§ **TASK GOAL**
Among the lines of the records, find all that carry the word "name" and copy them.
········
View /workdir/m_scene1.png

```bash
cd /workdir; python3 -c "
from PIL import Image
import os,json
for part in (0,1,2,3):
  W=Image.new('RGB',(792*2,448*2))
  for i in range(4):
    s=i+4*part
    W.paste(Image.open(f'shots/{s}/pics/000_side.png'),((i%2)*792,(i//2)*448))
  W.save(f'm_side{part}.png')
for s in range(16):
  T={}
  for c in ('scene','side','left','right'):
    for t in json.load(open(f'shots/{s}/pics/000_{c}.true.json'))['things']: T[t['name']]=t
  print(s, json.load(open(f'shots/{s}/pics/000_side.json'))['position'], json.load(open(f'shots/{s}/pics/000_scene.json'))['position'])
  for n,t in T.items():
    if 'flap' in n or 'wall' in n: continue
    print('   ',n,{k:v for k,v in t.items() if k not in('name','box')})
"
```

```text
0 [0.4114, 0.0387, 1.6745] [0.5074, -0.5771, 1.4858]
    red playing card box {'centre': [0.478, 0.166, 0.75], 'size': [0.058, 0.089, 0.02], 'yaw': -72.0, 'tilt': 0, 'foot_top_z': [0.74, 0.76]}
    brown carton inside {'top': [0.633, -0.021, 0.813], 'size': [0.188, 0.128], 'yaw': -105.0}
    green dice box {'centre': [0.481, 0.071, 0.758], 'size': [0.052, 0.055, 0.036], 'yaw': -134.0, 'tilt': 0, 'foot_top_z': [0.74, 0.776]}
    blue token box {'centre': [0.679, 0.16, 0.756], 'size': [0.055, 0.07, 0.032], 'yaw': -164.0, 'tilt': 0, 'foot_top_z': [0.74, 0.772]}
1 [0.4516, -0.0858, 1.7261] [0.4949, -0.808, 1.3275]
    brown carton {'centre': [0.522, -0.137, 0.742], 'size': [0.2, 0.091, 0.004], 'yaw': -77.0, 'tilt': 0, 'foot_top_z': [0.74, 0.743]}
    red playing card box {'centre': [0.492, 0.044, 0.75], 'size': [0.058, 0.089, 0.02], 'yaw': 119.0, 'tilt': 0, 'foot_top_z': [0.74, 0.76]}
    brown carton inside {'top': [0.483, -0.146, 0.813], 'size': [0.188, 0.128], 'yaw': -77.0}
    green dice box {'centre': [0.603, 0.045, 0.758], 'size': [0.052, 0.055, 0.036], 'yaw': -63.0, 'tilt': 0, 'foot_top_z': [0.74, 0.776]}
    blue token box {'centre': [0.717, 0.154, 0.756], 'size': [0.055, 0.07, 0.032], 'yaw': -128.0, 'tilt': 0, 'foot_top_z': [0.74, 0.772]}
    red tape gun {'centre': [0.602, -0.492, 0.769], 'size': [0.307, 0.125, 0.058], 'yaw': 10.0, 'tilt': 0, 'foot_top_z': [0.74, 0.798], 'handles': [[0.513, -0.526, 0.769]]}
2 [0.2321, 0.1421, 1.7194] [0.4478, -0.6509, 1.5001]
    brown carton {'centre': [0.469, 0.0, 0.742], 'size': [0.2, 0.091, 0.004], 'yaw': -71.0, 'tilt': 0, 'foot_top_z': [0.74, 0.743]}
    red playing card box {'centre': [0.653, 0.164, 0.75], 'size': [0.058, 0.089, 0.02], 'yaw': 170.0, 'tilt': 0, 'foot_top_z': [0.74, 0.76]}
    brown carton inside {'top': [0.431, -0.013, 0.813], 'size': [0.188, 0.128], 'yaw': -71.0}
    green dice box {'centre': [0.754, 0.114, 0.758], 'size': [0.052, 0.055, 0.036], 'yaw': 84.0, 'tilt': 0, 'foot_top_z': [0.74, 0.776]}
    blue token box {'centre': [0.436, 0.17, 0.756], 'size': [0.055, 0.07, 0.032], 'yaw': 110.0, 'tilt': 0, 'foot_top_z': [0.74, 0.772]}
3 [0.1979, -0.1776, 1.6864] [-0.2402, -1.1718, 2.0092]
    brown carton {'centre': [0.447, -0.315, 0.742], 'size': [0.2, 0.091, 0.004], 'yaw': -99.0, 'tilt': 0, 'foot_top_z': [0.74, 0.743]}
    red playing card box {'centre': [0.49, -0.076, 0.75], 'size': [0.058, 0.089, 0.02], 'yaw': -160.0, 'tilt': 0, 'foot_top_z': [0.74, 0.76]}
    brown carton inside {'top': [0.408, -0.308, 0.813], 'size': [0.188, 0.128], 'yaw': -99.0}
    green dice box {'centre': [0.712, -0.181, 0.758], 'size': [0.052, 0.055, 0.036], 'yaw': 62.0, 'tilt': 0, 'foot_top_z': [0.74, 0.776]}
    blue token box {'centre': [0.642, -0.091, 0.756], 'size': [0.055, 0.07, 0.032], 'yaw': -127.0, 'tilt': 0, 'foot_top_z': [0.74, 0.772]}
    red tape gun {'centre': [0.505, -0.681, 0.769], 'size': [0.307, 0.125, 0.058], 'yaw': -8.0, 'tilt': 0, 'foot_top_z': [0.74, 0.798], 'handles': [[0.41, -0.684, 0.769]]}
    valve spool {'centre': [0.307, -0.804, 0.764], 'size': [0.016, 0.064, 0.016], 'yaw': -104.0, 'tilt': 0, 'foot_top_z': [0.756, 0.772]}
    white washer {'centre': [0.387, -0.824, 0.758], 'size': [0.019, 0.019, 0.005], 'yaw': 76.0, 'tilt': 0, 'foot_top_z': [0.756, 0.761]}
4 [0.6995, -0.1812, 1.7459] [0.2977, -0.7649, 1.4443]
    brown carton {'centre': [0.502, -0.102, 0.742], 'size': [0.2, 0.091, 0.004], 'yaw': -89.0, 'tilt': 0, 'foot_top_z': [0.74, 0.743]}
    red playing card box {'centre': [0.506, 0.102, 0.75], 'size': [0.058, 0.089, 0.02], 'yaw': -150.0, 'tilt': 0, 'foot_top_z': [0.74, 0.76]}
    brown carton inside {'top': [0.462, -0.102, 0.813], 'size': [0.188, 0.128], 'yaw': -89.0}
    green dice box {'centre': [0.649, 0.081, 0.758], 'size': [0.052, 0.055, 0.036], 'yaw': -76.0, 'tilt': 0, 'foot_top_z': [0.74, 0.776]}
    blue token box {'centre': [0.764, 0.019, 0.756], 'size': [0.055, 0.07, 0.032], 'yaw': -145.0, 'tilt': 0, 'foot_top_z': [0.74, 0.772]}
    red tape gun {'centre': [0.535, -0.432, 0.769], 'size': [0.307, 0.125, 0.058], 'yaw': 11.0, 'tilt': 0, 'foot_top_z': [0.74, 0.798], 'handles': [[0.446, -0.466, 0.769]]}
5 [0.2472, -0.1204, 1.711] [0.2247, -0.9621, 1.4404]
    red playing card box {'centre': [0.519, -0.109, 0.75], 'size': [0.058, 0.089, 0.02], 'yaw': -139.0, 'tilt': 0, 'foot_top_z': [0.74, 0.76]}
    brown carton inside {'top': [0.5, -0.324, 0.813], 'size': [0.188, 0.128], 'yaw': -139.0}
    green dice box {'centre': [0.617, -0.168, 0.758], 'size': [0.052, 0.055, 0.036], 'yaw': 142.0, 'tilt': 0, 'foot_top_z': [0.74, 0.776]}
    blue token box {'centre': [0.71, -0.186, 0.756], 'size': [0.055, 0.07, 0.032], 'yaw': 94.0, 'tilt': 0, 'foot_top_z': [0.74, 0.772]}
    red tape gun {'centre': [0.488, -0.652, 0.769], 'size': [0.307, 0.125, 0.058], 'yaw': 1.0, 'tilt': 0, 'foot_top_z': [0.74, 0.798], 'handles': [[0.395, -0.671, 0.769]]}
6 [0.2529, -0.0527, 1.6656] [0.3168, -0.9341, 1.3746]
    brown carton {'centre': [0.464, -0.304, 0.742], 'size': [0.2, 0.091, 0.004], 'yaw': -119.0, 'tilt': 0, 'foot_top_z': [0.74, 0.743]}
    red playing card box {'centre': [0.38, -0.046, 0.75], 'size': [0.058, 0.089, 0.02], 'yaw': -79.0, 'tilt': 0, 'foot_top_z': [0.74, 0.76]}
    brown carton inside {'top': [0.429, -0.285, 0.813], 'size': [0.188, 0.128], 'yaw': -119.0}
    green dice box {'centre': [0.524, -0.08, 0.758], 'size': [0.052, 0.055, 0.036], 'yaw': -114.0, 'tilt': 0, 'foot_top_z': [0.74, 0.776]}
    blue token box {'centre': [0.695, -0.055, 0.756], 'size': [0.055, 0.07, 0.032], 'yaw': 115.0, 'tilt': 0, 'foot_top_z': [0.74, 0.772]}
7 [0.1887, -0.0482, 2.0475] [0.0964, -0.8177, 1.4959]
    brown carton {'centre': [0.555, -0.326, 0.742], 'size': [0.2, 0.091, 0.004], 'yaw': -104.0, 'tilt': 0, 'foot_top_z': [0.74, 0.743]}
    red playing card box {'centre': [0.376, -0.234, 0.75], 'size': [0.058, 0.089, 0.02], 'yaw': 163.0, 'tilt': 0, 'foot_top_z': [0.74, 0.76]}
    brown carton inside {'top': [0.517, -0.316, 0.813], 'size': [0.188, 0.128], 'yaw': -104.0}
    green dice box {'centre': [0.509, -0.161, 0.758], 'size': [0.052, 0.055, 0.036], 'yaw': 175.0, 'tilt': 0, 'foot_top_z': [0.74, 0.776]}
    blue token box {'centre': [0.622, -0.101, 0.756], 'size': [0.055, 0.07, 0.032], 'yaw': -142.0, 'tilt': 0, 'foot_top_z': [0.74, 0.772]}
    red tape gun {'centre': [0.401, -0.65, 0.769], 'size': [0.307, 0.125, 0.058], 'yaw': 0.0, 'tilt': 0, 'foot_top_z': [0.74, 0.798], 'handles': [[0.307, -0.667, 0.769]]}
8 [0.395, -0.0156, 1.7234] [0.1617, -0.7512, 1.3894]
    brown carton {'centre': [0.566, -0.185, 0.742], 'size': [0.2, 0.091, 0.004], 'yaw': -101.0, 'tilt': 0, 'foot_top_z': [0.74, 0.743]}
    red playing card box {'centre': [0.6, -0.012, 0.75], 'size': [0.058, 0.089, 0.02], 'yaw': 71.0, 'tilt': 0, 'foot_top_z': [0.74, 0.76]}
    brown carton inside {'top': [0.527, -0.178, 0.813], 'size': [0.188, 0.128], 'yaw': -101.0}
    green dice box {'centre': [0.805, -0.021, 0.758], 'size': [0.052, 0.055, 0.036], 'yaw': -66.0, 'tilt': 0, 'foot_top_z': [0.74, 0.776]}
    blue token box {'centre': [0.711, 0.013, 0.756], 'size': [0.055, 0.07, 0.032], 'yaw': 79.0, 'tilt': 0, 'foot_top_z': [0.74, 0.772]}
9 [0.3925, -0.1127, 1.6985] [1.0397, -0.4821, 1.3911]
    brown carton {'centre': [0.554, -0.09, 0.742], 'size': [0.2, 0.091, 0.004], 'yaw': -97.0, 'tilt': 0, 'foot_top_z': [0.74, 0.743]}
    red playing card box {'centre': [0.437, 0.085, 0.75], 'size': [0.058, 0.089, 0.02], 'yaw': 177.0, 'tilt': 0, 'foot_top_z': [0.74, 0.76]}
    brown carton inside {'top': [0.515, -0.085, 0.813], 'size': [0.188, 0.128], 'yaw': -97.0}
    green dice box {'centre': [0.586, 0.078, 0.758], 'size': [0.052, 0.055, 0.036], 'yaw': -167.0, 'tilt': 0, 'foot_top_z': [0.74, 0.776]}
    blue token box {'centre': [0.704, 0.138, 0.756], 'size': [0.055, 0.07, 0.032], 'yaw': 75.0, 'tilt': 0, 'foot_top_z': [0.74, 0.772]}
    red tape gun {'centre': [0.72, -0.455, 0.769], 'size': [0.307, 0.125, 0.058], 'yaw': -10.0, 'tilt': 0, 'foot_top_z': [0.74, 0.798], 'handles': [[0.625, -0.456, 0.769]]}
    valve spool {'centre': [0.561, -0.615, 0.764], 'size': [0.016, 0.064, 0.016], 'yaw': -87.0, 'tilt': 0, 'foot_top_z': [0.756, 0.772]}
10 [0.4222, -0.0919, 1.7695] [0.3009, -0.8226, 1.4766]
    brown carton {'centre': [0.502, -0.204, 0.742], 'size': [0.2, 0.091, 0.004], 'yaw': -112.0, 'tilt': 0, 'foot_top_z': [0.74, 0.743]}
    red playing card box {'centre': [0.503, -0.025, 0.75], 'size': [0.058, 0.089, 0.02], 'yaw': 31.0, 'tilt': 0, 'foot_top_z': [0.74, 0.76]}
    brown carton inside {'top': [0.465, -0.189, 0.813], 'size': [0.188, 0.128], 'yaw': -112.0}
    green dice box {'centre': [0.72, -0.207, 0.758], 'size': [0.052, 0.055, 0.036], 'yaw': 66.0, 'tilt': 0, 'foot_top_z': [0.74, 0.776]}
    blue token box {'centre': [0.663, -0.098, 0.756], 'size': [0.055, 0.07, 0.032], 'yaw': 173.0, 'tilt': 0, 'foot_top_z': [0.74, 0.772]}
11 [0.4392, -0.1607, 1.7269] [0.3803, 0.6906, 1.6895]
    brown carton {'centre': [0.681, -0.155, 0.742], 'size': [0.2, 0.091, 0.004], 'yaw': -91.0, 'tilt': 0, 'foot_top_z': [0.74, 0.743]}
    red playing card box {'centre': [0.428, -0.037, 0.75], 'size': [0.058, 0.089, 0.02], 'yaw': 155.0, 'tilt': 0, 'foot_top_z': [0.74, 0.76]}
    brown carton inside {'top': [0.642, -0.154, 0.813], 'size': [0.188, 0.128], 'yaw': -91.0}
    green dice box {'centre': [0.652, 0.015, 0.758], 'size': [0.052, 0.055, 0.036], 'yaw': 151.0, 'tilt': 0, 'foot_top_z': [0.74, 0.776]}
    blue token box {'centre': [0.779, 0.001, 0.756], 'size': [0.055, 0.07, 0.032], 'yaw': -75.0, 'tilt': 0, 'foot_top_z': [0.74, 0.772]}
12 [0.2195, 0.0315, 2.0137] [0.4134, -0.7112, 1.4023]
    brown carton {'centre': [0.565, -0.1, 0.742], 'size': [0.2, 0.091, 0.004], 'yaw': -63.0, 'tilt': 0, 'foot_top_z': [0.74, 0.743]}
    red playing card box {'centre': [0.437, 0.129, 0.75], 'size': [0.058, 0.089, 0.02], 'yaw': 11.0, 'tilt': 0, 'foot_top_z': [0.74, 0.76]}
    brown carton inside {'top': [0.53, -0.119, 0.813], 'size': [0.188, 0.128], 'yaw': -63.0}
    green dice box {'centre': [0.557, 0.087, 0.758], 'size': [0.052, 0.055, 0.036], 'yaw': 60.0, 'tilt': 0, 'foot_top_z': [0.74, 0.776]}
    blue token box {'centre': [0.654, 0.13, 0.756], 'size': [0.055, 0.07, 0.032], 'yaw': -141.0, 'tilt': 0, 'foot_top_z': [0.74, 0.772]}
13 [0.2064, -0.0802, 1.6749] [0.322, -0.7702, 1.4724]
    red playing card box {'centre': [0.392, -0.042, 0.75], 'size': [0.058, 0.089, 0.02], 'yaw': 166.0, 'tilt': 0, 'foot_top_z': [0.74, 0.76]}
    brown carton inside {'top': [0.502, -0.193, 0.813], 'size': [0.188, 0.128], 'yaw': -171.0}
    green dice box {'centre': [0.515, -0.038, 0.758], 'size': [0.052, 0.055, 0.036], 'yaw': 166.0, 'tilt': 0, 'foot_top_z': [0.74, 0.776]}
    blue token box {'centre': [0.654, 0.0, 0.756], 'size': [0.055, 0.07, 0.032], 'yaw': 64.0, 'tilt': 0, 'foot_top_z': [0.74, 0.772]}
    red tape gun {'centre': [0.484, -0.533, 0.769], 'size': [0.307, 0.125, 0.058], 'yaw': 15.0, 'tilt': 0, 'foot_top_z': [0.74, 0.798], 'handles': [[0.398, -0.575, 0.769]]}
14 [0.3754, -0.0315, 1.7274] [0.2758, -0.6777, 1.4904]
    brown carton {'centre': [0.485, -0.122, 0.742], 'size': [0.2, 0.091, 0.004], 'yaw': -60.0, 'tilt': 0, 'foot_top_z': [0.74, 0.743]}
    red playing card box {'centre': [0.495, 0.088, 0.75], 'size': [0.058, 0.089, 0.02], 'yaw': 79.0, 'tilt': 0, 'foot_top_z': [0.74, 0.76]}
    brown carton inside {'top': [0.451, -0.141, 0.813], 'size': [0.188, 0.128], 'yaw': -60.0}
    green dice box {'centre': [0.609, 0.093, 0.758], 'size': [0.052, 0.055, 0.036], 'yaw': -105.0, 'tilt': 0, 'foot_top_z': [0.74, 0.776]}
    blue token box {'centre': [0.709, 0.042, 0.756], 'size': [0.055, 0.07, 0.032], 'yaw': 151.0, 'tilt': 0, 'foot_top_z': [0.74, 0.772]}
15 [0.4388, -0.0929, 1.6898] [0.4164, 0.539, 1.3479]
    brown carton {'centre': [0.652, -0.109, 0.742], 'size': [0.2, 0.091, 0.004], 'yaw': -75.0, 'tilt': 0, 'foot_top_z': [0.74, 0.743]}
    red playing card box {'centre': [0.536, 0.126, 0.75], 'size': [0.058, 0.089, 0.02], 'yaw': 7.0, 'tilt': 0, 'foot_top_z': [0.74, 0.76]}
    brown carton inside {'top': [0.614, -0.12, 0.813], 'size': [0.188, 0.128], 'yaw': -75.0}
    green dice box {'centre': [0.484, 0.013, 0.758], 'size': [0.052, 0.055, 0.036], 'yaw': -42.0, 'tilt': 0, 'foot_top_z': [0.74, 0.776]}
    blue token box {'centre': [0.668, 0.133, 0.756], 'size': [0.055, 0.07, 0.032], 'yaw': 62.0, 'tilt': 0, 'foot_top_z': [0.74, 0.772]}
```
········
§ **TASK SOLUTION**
    for t in json.load(open(f'shots/{s}/pics/000_{c}.true.json'))['things']: T[t['name']]=t
    print('   ',n,{k:v for k,v in t.items() if k not in('name','box')})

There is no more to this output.